An SMT divergence occurs when two closely correlated assets fail to move in sync. For example, after a raid on a high, Asset A makes a new high, but Asset B fails to do so. This disagreement suggests weakness and a potential reversal.
When the script finds this divergence, it plots the SMT line and triggers an alert.
The Power of Alerts
The true strength of this indicator lies in its alert capabilities. You can create alerts for both unconfirmed and confirmed SMTs.
Enable Alerts LTF Detection: These alerts trigger when an unconfirmed, potential SMT is spotted on the lower "LTF Detection" timeframe. While not yet confirmed, these early alerts can notify you of a potential move before it fully happens, allowing you to be ahead of the curve and find the best possible trade entries.
Enable Alerts Confirmed SMT: These alerts trigger only when a permanent, confirmed SMT line is plotted on your chosen SMT timeframe. These signals are more reliable but occur later than the early detection alerts.
Key Concepts Explained
What is Pivot Strength?
Pivot Strength determines how significant a high or low needs to be to qualify as a valid structural point. A setting of 5-5, for example, means that for a candle's high to be considered a valid pivot high, its high must be higher than the highs of the 5 candles to its left and the 5 candles to its right.
Higher Strength (e.g., 5-5, 8-8): Creates fewer, but more significant, pivots. This is ideal for identifying major structural highs and lows on higher timeframes.
Lower Strength (e.g., 2-2, 3-3): Creates more pivots, making it suitable for identifying the smaller shifts in momentum on lower timeframes.
Raid Expiration & Validity
An SFP signal is not valid forever.
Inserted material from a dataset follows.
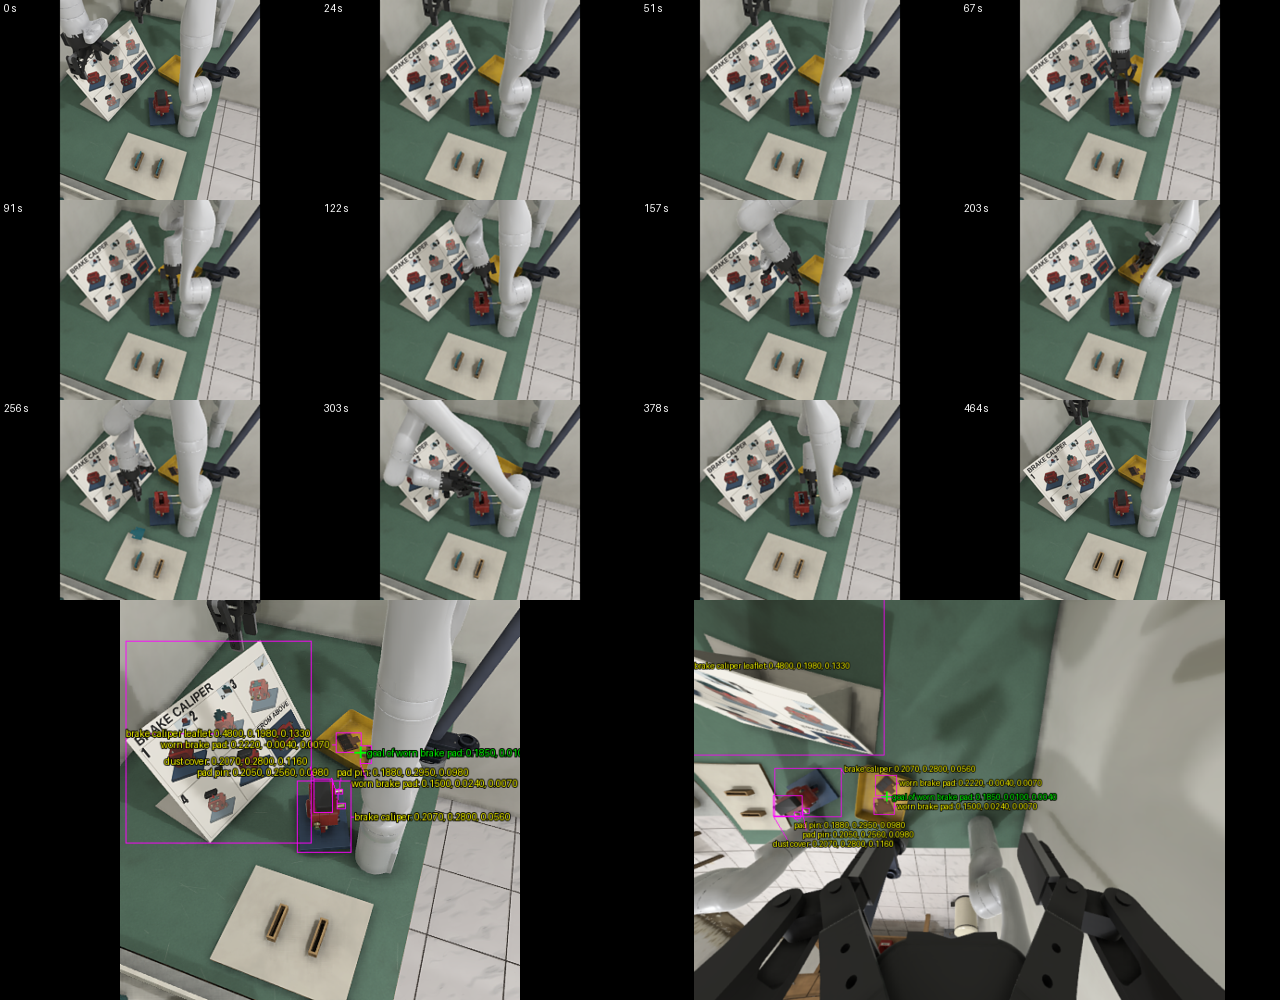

The "Raid Expiration" setting determines how many SFP timeframe bars can pass after a raid before that signal is considered "stale" and can no longer be used to validate an SMT. This ensures your SMT divergences are always in response to recent liquidity sweeps.
Why You Must Be on the Right Chart Timeframe to See SMT Lines
Pine Scriptโข has a fundamental rule: an indicator running on a chart can only "see" the bars of that chart's timeframe or higher.
When the SMT logic is set to the 15-minute timeframe, it calculates its pivots based on 15-minute data. To accurately plot lines connecting these pivots, you must be on a 15-minute chart or lower (e.g., 5-minute, 1-minute).
If you are on a higher timeframe chart, like the 1-hour, the 15-minute bars do not exist on that chart, so the indicator has no bars to draw the lines on.
This is precisely why the alert system is so powerful. You can set your alert to run on the 15-minute timeframe, and TradingView's servers will monitor that timeframe for you, sending a notification regardless of what chart you are currently viewing.